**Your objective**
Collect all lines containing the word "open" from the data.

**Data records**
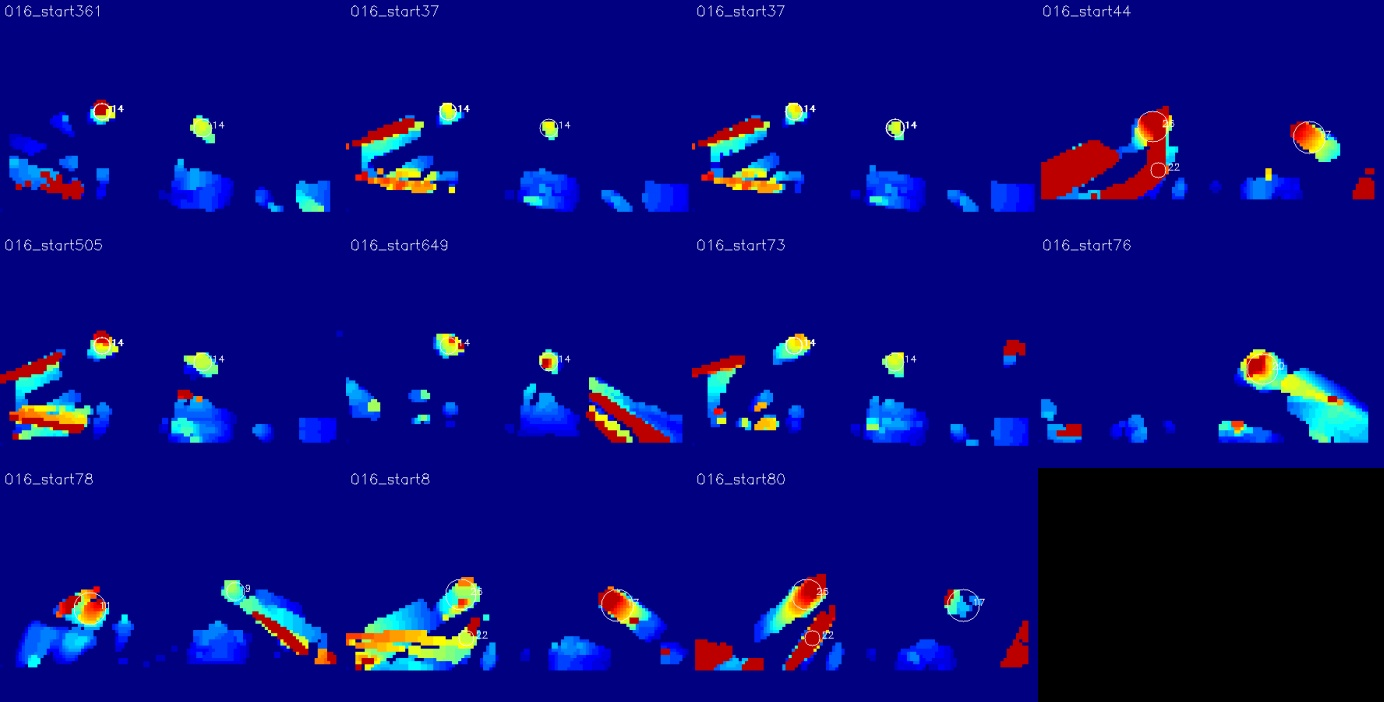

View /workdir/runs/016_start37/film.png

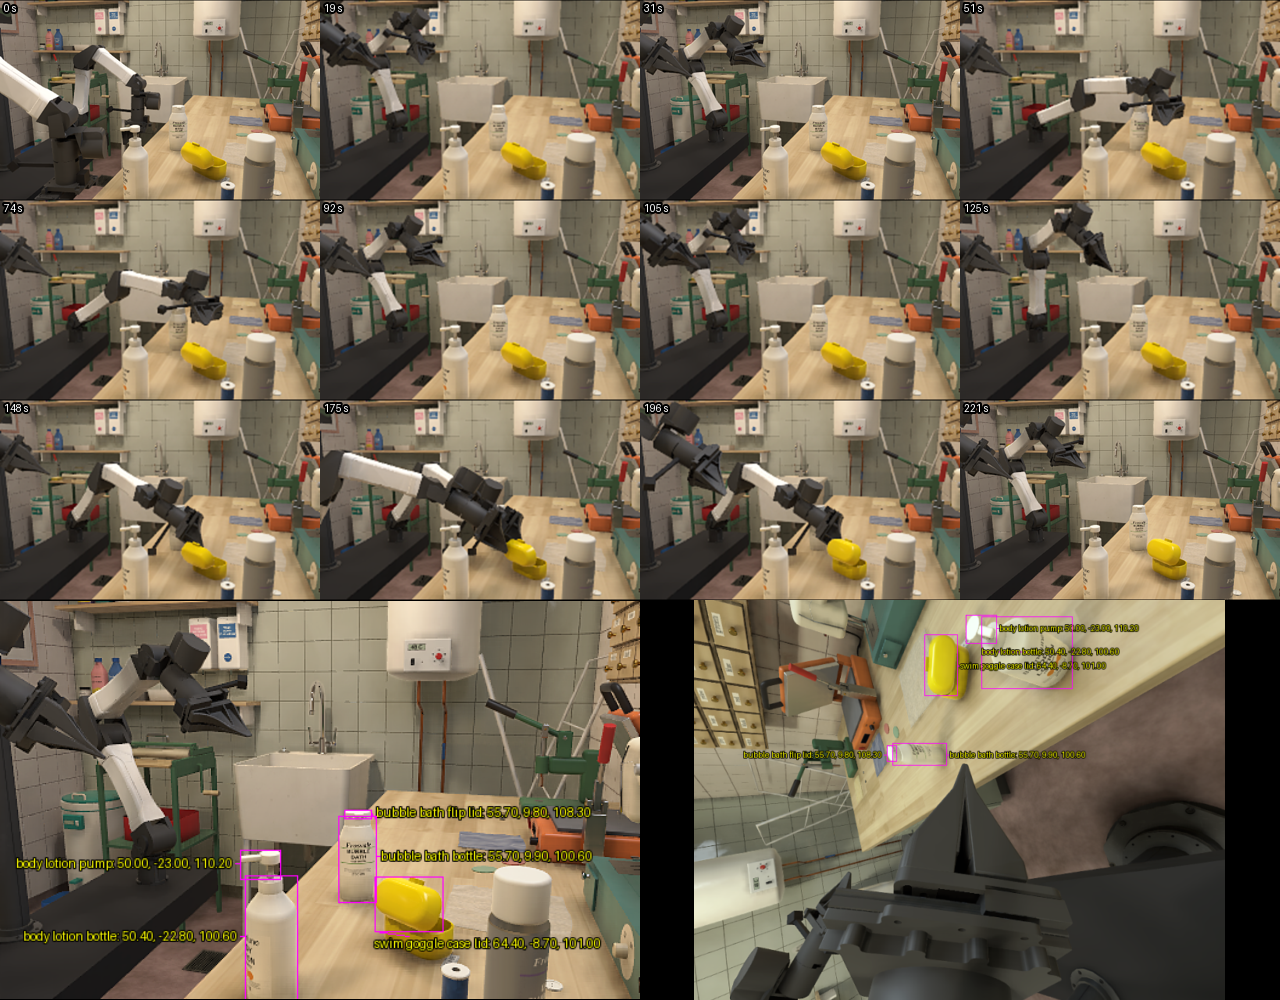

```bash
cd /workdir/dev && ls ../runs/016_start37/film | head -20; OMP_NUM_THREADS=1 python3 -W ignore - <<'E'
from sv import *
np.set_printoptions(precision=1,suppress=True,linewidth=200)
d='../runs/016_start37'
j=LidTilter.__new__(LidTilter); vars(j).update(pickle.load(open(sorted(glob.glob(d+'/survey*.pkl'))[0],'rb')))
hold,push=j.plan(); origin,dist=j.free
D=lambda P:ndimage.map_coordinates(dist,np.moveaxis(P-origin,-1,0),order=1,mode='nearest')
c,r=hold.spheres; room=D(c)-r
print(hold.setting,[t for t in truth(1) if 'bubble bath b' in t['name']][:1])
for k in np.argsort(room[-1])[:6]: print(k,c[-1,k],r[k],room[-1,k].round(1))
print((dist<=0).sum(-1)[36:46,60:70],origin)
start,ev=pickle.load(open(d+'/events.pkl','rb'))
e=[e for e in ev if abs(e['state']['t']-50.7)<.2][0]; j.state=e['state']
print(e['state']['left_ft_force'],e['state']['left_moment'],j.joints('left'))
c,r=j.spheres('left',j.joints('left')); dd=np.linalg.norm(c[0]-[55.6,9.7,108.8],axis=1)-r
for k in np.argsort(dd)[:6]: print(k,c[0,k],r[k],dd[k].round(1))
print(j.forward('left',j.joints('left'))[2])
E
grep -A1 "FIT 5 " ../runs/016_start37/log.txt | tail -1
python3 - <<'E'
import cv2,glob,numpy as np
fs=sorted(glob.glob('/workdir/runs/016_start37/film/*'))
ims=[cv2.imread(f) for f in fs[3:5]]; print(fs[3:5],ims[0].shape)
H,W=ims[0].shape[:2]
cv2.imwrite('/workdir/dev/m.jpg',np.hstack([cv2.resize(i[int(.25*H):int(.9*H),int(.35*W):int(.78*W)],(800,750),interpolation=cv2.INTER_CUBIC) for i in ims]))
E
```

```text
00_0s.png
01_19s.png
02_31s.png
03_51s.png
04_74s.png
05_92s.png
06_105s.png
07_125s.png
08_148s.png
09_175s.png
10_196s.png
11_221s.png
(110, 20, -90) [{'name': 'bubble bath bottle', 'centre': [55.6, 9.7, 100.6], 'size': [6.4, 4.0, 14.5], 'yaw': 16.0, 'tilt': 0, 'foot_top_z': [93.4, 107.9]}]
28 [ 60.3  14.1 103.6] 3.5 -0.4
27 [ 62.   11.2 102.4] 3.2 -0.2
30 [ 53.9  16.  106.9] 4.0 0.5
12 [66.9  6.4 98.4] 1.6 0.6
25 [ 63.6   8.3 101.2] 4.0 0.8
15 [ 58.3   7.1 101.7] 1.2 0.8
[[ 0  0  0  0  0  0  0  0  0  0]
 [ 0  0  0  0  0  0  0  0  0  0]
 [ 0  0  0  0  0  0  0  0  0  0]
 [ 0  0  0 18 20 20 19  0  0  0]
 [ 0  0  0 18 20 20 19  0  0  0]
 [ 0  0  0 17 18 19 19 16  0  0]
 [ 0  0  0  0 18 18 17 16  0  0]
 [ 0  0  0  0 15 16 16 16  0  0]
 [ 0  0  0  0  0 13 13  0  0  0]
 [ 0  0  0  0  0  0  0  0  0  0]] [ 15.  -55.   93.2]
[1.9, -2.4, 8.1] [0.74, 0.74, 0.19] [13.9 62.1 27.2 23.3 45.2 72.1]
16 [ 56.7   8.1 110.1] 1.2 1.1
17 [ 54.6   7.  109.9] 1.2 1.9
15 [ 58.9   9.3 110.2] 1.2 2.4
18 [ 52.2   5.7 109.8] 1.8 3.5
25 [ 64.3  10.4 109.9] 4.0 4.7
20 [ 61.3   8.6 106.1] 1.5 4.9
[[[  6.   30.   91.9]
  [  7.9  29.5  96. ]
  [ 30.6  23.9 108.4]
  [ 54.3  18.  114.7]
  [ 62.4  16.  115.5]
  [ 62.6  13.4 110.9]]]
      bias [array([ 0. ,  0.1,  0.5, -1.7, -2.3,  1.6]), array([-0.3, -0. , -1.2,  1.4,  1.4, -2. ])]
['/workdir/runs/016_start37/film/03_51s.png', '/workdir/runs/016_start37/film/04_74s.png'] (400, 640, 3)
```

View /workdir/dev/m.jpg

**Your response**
j=LidTilter.__new__(LidTilter); vars(j).update(pickle.load(open(sorted(glob.glob(d+'/survey*.pkl'))[0],'rb')))
start,ev=pickle.load(open(d+'/events.pkl','rb'))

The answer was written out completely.